Christopher Garrett wrote:

    <Home appBase="/home/vhost1/public_html/webapps/"...>
    ...
    <Home appBase="/home/vhost2/public_html/webapps/"...>
- setting the docBase/path attributes in the child <Context> tag to some
directory within the appBase path:
    <Home appBase="/home/vhost1/public_html/webapps/"...>
        <Context docBase="app1" path="/app1"...>
    ...
    <Home appBase="/home/vhost2/public_html/webapps/"...>
        <Context docBase="app1" path="/app1"...>

I'm assuming you mean "Host" instead of "Home".


My questions:
1: Would the aforementioned configuration properly serve JSPs/Servlets from
locations beneath vhost1 and vhost2's home directories?

Yes.


2: What exactly do the docBase and path attributes define within the Context
tag? What is the distinction?

Path = URL. docBase = webapp root. If you have a virtual host www.domain.com, and path = "/demo" with a docBase of "demo", then the webapp called "demo" will be reached by:


http://www.domain.com/demo

and the webapp will be located at appBase/demo.

3: It is possible to have a single worker handle requests for more than one web
application belonging to more than one virtual host/user. How beneficial would
it be to have a single worker handle requests sent to it from Apache for more
than one virtual host? Would it be more efficient to have one worker for each
virtual host and have a load balancing worker to manage those subordinate
workers?

Yes. Mostly. No...load balancing is typically for multiple Tomcat instances. If you have just one, stick with one worker. I run several dozen virtual hosts, each with several Contexts (webapps) and have no problems whatsoever with one worker under significant load.


4: What sort of mechanisms to workers use to handle requests? Does a worker
receive a request, fork(), child process handles the request, communicates with
the Tomcat JVM, and returns the result to the requesting client, while the
parent simply sits and listens for more connections? If this is the case, would
a load balancer really serve to benefit anything if all this is taking place on
a single machine, given that all the workers would be of type ajp13?

If a single Tomcat instance, no. If multiple Tomcat instances, possibly, but the only definite answer is "test and see for yourself" since everyone's configuration is different. From my experience, one worker and a single instance of Tomcat 4.1.x is just fine. If I went to multiple instances of Tomcat, I would use separate machines.
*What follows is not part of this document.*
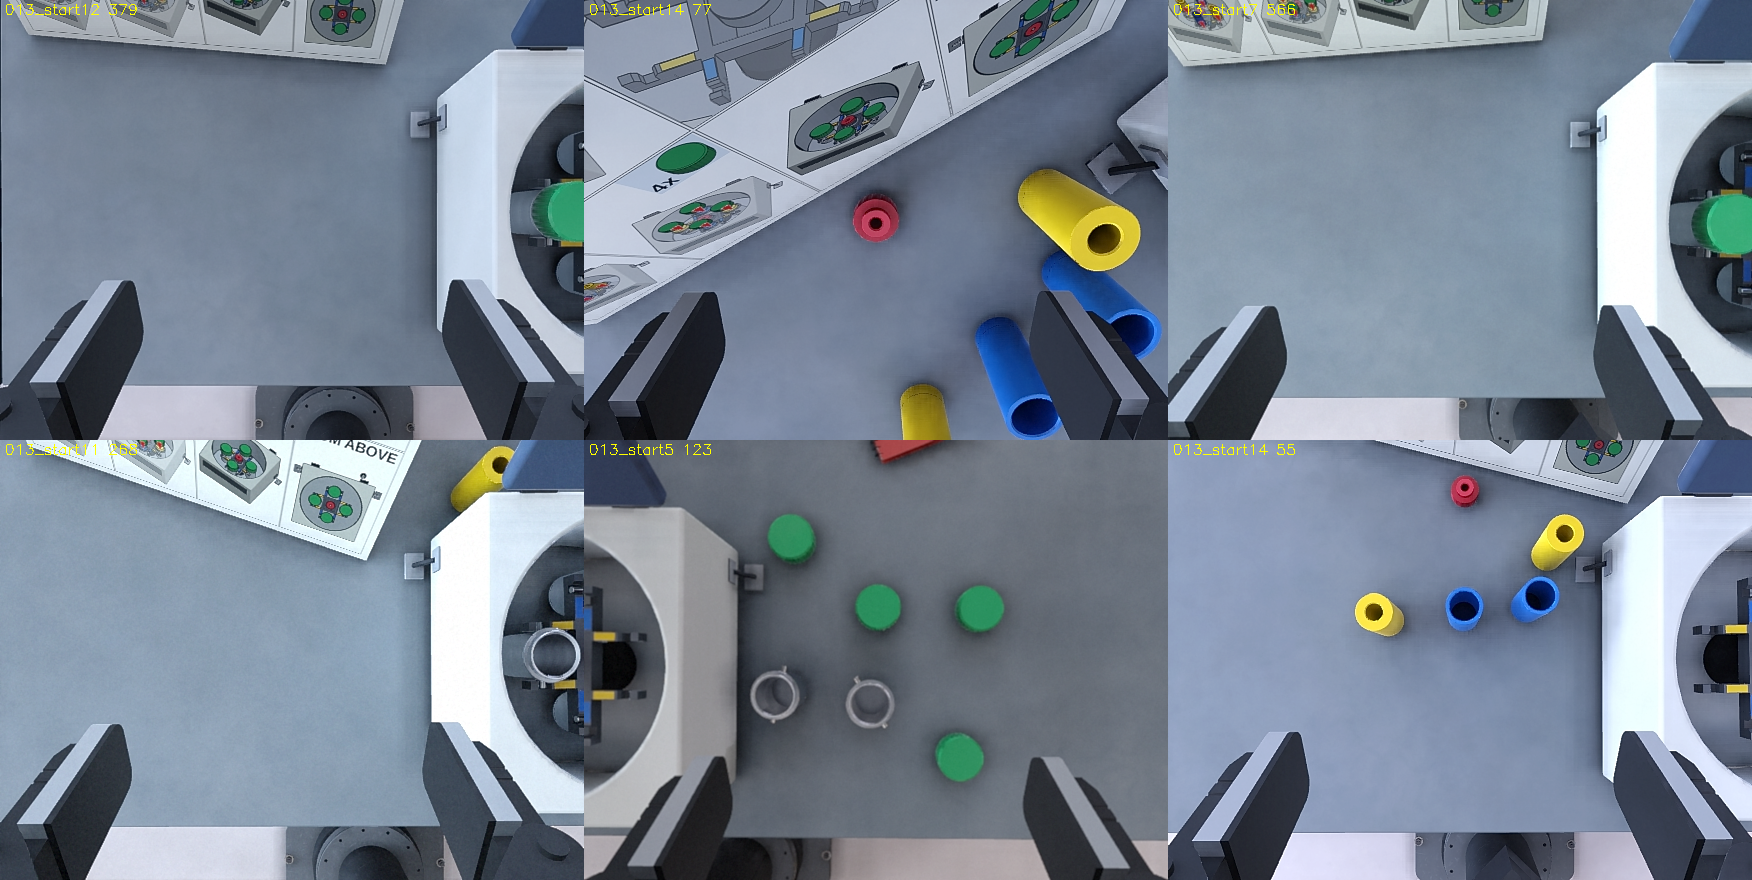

I'm trying to achieve and optimal, secure configuration. One that would allow
the users to manage their own web applications within their home directories so
I don't have to open up rwx access to the world beneath the $TOMCAT_HOME
directory. Granted, I'll still have to amend server.xml to insert new contexts
for users adding new WARs, but this is trivial. I've read a number of articles
and even the manual describing configuration options, etc., but it seems that
there are just a few points missing that would really put things into
perspective for me, so I'm sending these, probably simple, questions to the
list, as my last resort. Any information or links would be greatly appreciated,
and hopefully I'll be able to get everything organized efficiently and securely.

If you train your users to use Tomcat's manager application (and ideally ant) then you won't ever have to do anything...they can deploy, stop, start, and restart their web applications as they wish, without your intervention, the only thing you would have to manage is the tomcat-users.xml file to give them the appropriate access permissions and the Host nodes in server.xml. Contexts (webapps) can be autodeployed.